In general, given the increased inflation, the essay said that Fed puts would require a larger decline than in recent years. Richard Fischer, former chairman of the Dallas Fed, takes the same stance.
In such volatile periods, it is difficult to know how the Fed will react to the markets.
Stocks are part of the broader economy, and if large amounts of money are wiped out in a major pullback, it will begin to take effect. This concept is known as the negative money effect: when a significant portion of one’s wealth decreases, their spending habits become more conservative, and vice versa.
But if inflation is already hitting the economy, the Fed may have no choice but to ignore the stock market decline.
Michael Leibovitz of RIA Advisors touched on the fine line for moving the Fed in a recent commentary.

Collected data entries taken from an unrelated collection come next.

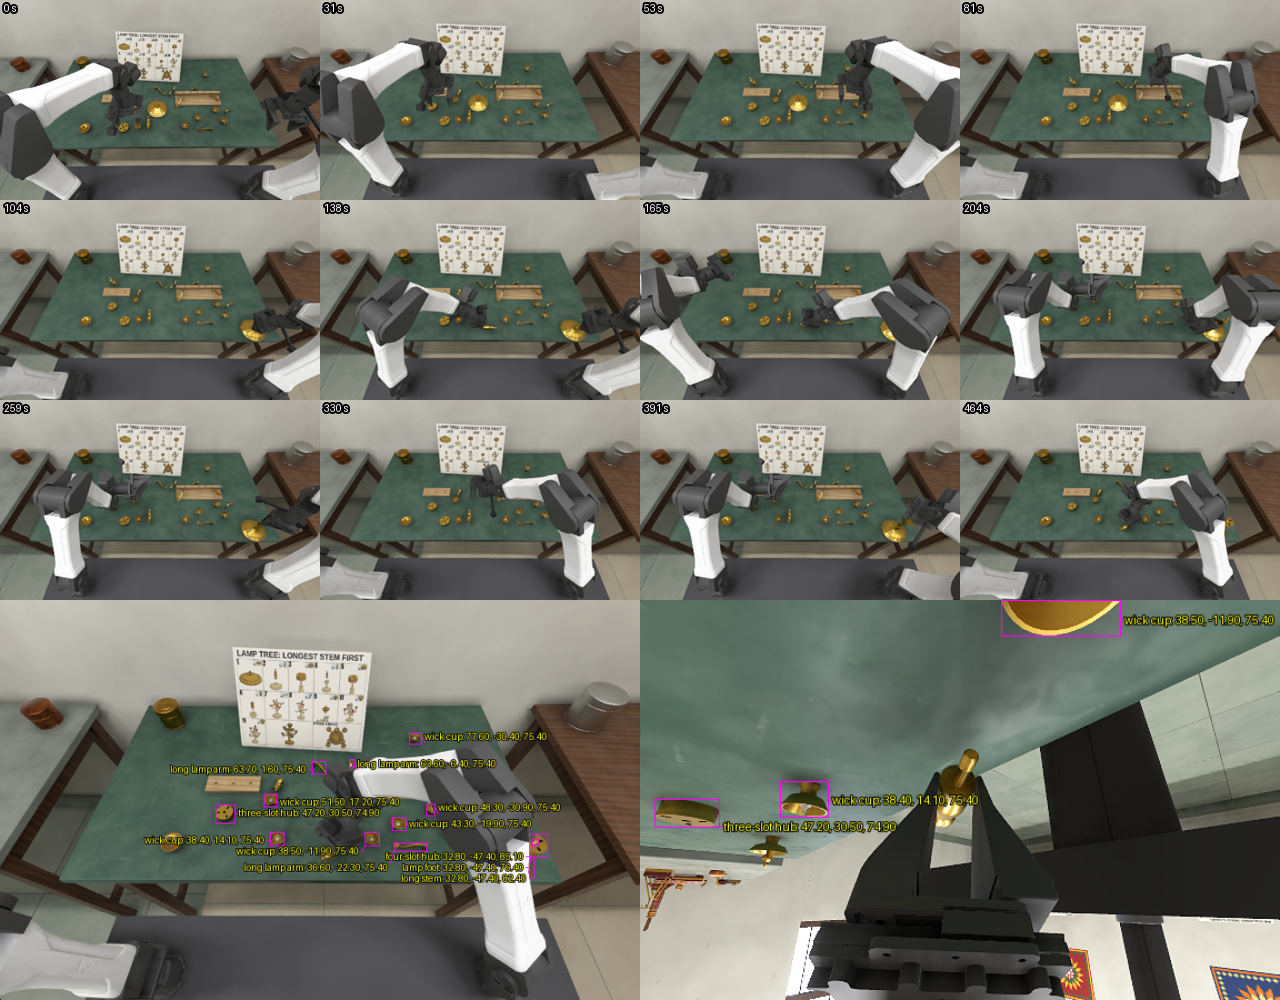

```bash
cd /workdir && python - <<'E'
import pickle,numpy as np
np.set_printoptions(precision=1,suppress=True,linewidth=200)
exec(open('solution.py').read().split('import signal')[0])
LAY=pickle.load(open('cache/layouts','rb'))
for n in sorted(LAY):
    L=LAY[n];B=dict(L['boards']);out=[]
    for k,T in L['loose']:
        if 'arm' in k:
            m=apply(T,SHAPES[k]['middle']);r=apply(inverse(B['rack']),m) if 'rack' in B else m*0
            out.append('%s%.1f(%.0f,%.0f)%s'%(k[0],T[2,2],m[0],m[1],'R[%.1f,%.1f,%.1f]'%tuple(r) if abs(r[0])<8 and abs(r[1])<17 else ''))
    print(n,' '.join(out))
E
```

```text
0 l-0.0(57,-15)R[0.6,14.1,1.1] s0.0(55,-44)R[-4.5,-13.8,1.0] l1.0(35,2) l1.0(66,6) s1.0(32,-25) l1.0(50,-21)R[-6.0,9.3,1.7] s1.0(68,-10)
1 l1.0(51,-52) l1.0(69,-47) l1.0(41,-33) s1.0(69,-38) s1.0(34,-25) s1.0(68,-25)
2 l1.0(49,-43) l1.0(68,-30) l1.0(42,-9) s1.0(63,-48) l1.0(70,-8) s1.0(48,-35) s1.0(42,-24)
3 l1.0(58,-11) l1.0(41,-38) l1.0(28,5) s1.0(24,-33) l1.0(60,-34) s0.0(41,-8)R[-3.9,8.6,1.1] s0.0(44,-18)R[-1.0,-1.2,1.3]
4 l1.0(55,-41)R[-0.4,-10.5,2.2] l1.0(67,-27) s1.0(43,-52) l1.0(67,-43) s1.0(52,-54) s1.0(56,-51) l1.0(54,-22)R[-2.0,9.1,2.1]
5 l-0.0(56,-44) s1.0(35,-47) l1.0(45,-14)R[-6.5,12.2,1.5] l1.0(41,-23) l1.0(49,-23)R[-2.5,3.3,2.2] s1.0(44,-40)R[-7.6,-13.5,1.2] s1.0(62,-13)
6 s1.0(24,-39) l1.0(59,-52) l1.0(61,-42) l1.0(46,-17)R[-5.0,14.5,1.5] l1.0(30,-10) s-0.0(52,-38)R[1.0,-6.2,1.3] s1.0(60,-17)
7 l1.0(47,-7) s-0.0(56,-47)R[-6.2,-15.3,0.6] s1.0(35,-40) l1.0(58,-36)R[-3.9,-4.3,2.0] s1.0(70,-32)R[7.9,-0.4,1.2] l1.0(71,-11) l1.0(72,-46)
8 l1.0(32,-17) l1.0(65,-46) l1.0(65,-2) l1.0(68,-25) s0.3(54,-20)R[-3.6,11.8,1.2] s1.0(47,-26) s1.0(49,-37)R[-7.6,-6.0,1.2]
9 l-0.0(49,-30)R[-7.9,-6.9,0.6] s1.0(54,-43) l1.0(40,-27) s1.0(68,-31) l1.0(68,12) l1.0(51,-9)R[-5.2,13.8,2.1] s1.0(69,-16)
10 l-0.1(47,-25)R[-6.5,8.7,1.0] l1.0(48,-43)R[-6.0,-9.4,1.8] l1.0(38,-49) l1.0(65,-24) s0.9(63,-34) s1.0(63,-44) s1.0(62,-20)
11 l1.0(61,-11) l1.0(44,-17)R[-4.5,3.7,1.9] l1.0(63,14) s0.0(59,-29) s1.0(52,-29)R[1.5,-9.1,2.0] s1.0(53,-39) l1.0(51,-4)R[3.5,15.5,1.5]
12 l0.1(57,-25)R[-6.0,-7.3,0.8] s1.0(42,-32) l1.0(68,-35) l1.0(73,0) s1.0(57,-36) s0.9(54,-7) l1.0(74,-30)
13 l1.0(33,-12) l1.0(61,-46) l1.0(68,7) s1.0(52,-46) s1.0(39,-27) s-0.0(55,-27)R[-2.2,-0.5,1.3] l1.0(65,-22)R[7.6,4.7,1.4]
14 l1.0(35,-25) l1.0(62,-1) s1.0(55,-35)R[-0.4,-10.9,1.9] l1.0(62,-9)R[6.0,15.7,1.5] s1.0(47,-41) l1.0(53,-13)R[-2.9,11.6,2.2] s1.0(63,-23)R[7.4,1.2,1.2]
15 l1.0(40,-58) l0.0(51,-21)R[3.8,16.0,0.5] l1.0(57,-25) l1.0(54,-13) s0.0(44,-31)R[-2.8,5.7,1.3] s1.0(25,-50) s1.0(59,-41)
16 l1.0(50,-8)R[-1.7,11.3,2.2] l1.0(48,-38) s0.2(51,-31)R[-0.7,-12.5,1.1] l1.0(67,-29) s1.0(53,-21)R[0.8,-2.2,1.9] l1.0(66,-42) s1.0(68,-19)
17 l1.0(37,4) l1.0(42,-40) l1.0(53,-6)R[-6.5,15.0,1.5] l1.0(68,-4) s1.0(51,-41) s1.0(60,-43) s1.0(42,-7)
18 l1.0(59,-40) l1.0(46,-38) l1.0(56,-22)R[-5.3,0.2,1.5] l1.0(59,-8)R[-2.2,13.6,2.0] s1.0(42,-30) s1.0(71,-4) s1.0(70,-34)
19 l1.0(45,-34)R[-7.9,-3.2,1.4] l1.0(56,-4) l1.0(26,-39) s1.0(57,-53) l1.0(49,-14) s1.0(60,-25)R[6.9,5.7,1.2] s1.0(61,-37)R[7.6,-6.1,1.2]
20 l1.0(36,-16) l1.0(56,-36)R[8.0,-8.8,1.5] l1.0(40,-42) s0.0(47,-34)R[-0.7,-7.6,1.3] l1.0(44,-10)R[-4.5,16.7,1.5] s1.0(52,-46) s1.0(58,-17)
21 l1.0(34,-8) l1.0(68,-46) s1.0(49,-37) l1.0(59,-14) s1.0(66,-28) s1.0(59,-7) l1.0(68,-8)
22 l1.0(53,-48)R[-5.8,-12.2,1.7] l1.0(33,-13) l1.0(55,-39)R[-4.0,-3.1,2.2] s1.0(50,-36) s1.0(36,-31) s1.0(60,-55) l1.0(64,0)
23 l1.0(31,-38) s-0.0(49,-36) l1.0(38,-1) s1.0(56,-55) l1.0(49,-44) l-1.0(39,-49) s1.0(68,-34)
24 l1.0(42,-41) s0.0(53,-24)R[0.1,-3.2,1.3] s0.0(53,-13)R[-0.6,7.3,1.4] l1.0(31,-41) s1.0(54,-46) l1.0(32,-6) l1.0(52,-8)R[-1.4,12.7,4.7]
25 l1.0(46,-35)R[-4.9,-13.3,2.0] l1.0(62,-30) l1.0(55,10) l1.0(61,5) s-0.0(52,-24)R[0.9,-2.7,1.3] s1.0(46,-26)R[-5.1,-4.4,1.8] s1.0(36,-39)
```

“The Fed is making it clear that they want to reduce inflation. They are also telling us that they will ensure financial stability. Sounds like a good plan, but successfully achieved by achieving low inflation without destabilizing the markets It’s an incredibly difficult task to walk the narrow trajectory.”
“We think the odds of success are slim. As such, we must carefully consider which goals they will prioritize when pushed.”